A Mass for Rain: A Cry to God
MEXICO – In normal times, Lake Chapala provides drinking water for 12 million residents of Guadalajara and Mexico City. The record drought that triggered devastating forest fires in Mexico has shrunk the lake’s average surface area by 20 percent and its average depth from 32 to less than 10 feet.

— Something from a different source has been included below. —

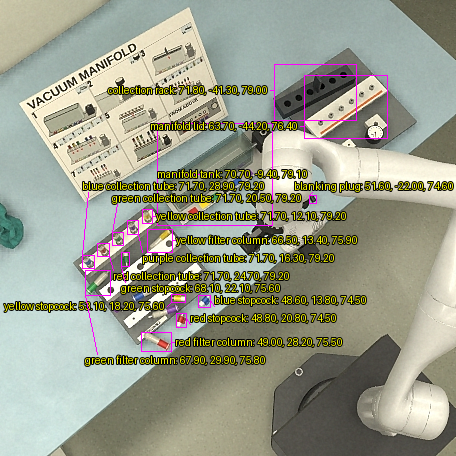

Lake Chapala, which once covered 400 sq. miles, has lost one-third of its volume and continues to shrink by 74 acres a day.

“This drought is not an act of God,” Juan Cardinal Sandoval Iñiguez has told his fellow Catholics, it is “the first evidence of global warming changing historic weather patterns…. [It] is also a divine sign that society is on the wrong path.”

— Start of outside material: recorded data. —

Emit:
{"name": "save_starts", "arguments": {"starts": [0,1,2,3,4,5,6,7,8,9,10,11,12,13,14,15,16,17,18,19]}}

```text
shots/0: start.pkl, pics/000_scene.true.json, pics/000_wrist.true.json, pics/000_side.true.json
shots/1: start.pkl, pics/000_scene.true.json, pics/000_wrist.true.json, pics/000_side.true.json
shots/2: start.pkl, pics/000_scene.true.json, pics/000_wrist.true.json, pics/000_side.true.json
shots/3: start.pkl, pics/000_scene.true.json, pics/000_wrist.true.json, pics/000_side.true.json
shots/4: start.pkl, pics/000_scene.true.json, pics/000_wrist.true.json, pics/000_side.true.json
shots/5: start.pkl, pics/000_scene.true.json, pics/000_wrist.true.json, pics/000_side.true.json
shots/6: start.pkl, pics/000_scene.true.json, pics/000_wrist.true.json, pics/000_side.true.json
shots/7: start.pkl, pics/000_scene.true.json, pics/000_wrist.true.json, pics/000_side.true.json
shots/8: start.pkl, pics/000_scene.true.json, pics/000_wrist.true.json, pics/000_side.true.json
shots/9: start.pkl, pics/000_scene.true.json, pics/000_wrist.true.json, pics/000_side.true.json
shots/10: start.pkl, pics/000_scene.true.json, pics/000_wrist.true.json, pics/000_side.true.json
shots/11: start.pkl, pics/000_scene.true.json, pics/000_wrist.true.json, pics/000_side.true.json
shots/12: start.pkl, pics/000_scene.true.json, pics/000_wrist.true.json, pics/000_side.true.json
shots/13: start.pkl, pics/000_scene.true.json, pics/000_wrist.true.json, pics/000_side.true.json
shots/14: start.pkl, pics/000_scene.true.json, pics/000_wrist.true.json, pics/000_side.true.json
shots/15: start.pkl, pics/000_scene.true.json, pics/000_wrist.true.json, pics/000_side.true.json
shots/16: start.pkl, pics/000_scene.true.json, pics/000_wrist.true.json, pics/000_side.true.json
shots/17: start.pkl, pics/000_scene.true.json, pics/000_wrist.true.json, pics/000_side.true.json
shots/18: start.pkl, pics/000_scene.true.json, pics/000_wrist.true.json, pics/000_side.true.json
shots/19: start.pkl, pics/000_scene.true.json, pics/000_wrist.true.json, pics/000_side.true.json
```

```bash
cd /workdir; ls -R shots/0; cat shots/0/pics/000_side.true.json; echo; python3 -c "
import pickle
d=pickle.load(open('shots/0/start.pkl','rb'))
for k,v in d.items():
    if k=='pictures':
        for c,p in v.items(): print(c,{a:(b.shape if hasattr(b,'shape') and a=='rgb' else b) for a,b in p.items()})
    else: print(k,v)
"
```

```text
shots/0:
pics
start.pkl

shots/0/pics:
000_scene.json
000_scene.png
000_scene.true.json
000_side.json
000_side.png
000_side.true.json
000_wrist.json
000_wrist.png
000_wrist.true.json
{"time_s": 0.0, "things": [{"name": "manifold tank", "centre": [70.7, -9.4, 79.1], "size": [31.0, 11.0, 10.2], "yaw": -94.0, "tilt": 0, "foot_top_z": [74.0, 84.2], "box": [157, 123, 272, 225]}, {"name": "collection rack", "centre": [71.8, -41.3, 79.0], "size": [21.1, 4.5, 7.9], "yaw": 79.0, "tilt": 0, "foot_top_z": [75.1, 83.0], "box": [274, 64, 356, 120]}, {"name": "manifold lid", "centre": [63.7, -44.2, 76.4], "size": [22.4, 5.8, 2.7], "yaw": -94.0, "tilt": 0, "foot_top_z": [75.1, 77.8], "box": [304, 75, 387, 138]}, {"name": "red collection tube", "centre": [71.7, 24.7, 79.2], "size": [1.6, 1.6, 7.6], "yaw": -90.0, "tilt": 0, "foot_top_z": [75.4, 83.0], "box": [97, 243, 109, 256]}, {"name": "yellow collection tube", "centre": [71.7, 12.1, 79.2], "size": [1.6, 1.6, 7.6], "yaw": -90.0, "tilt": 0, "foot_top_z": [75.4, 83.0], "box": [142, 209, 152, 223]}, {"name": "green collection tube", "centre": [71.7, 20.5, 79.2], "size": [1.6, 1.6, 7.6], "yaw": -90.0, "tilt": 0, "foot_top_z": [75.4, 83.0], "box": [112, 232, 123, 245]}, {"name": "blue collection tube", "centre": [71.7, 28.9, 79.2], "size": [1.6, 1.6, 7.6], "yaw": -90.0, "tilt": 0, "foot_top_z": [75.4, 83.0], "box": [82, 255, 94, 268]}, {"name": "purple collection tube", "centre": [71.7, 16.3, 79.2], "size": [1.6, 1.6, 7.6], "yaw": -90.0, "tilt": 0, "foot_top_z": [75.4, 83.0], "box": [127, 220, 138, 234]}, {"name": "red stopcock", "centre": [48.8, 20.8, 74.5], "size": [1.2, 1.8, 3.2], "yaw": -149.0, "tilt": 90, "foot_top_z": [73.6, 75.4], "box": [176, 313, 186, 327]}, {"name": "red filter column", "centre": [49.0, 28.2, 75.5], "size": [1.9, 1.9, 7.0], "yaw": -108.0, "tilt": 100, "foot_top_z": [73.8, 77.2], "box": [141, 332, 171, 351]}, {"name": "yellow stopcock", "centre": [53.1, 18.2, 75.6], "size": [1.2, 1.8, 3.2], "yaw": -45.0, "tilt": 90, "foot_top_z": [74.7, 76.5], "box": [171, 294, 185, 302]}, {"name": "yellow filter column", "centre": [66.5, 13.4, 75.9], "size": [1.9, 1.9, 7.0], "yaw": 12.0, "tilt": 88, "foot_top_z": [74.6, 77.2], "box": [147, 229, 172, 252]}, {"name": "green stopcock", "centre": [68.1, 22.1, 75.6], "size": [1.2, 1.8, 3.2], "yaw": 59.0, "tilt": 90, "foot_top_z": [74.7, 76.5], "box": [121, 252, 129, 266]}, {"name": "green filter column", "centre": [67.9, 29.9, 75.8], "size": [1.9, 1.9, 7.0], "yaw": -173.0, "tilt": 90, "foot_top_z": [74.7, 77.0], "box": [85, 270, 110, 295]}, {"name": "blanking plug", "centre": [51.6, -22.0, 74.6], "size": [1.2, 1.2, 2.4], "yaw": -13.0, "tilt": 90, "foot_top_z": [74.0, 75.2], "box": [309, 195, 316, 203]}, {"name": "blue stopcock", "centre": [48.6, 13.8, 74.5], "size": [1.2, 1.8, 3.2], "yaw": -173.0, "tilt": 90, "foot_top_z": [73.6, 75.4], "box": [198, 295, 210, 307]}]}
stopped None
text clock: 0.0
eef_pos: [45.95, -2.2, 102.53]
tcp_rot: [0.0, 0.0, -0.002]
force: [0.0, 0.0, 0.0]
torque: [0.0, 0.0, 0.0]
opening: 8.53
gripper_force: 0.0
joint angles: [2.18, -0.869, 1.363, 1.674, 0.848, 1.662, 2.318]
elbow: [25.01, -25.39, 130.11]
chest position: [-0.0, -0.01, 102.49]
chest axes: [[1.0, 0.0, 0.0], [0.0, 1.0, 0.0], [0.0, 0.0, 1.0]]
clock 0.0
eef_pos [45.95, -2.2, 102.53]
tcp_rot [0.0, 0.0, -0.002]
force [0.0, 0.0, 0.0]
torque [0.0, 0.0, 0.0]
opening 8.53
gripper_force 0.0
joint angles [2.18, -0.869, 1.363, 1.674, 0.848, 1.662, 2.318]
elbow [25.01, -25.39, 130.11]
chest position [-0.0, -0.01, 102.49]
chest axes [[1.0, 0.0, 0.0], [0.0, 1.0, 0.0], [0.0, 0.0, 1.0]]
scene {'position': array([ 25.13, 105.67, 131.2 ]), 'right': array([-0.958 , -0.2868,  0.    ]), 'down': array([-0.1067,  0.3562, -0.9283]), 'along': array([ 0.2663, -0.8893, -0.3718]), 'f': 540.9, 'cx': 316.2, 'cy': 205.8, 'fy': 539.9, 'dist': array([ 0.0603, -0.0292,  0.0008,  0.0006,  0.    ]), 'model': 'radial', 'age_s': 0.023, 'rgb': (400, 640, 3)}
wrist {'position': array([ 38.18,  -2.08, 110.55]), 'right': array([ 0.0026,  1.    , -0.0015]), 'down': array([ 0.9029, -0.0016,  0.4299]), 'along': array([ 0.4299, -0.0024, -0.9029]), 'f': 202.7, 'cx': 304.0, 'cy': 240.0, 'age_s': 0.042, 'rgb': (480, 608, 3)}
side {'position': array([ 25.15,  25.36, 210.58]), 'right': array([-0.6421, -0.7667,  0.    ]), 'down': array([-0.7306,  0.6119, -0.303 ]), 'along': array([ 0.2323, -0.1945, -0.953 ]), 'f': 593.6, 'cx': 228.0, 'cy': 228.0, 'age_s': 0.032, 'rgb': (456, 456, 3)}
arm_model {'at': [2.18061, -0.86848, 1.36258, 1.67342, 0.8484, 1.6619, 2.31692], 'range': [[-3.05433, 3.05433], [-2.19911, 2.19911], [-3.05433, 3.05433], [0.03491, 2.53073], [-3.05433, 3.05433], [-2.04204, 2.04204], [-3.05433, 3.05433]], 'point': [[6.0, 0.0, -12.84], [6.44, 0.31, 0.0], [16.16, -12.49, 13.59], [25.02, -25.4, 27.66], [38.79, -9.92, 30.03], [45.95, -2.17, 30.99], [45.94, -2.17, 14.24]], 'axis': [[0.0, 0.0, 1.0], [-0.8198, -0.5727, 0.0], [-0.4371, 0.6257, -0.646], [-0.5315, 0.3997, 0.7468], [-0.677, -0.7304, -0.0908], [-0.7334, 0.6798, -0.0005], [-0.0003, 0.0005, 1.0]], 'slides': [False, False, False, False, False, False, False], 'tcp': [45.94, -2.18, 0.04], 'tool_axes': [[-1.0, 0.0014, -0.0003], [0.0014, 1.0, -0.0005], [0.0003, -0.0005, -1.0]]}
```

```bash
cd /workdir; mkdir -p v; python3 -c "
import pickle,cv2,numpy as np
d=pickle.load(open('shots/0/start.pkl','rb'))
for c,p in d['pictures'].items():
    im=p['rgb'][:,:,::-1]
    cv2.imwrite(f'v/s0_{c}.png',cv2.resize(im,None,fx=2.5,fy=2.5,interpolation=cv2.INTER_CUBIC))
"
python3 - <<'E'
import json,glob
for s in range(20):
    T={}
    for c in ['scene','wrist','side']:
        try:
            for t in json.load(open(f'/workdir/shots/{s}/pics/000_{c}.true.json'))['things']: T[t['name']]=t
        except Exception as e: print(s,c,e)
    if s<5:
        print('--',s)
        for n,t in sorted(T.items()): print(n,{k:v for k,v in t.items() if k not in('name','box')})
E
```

On June 28, half-a-million people converged on Lake Chapala’s shrinking shores where Cardinal Sandoval Iñiguez led a special Mass and a day-long prayer for rain.

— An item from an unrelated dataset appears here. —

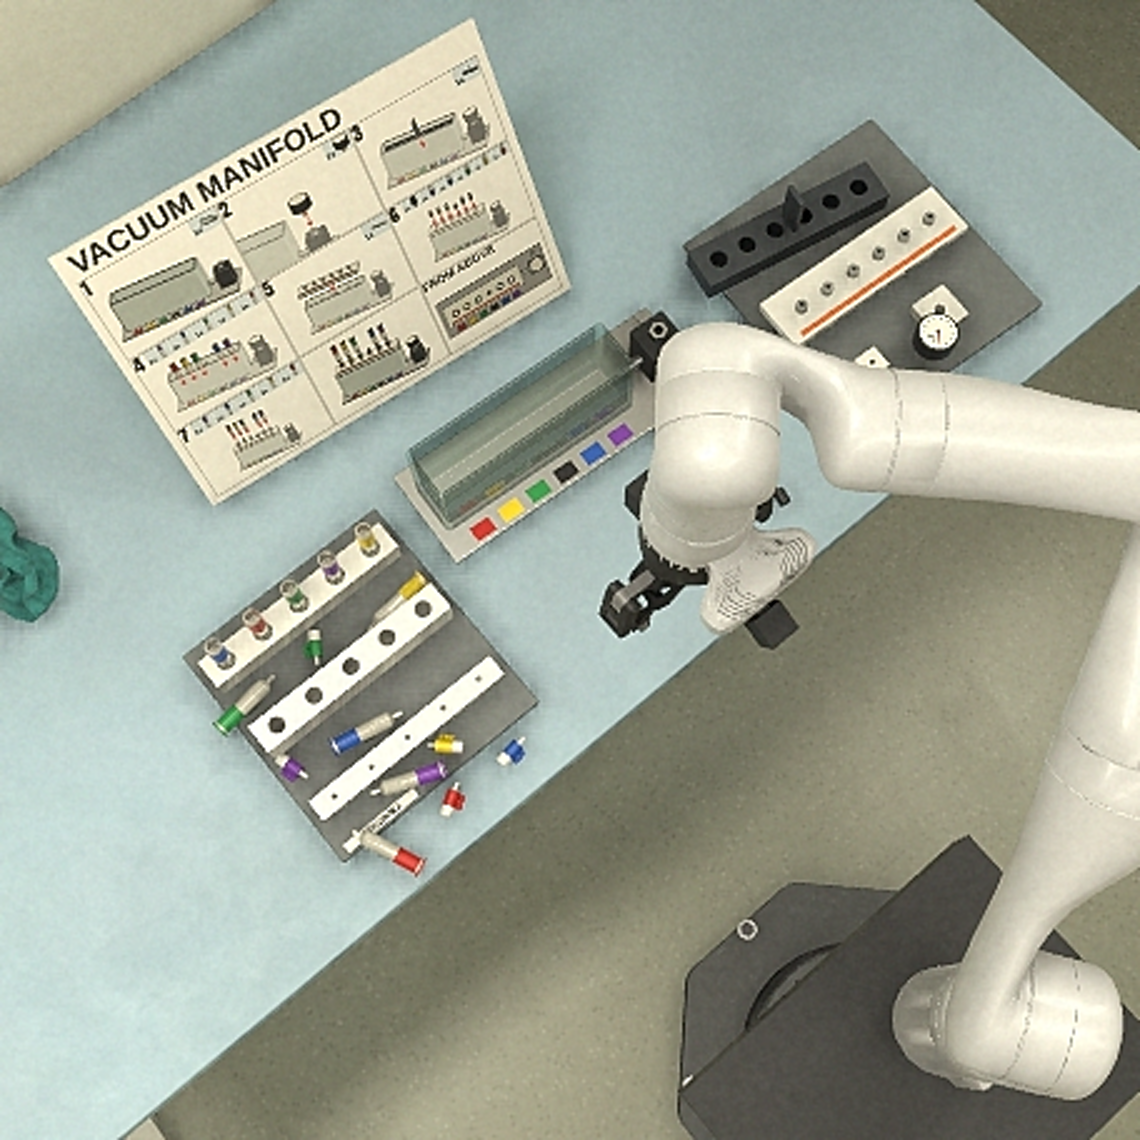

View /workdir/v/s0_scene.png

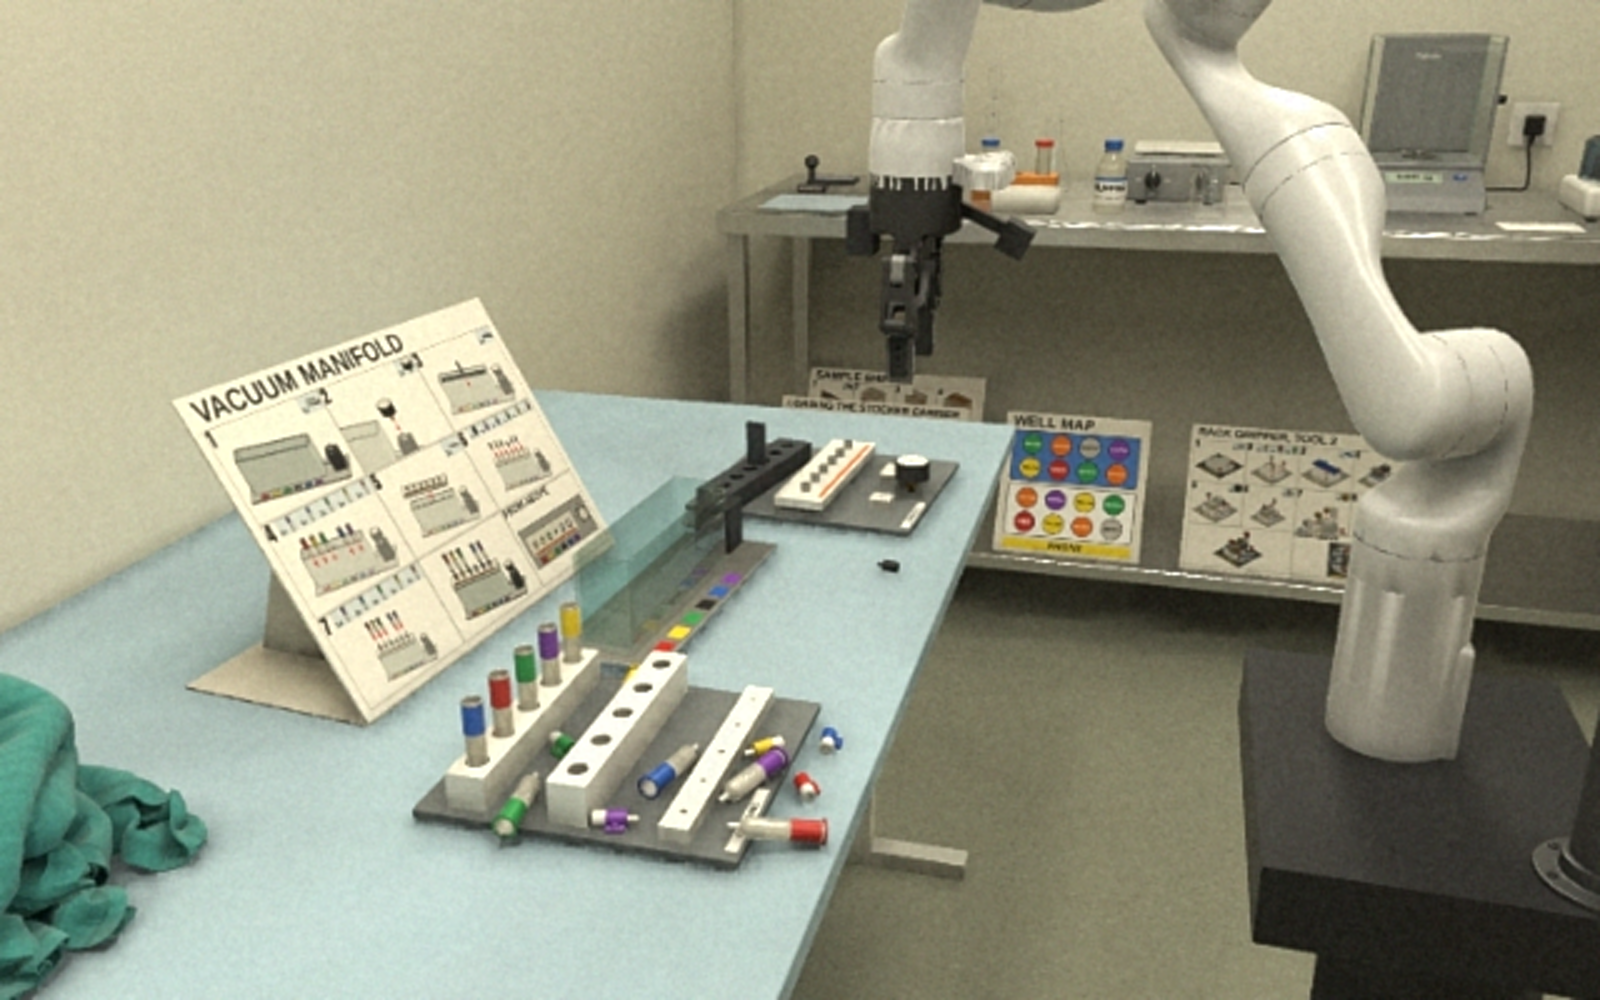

Carlos Agnesi, president of Guadalajara’s Cruz Verde (Green Cross), one of the event coordinators, declared that the Mass for Rain would be followed by “as nationwide program to get churches involved in environmental concerns.” The Interreligious Council of Mexico’s (ICM) 1999 Congress will be dedicated to mobilizing every church in Mexico “in the cause of environmental protection,” by emphasizing “lifestyle change and the importance of appropriate technology.”

When half a million people flock to the shores of a dying lake to ask for God’s help, “it shows the urgency of the deepening problem of global weather change,” says Fred Kruger, coordinator of ICM’s North American office [409 Mendocino Ave., No. A, Santa Rosa, CA 95401, (707) 573- 3162, fax: 578-7702]. The message of the Mass for Rain is clear, Kruger states. “We either make changes in our consumer-oriented lifestyle and end our destructive impact upon the global atmosphere, or we continue to foul the atmosphere… and create conditions which will have destructive impact upon our children, our grandchildren and the whole of civilization in the next decades.”

While churches, synagogues, temples and mosques have been stewards of society’s moral values, Kruger said, “they have been ‘asleep at the switch’… [for failing] to address the moral and ethical issues surrounding climate change and global warming.”

Believing that places of worship “remain society’s last best hope” for addressing environmental collapse, ICM advocates that spiritual communities must begin to address the issue of “creation care.”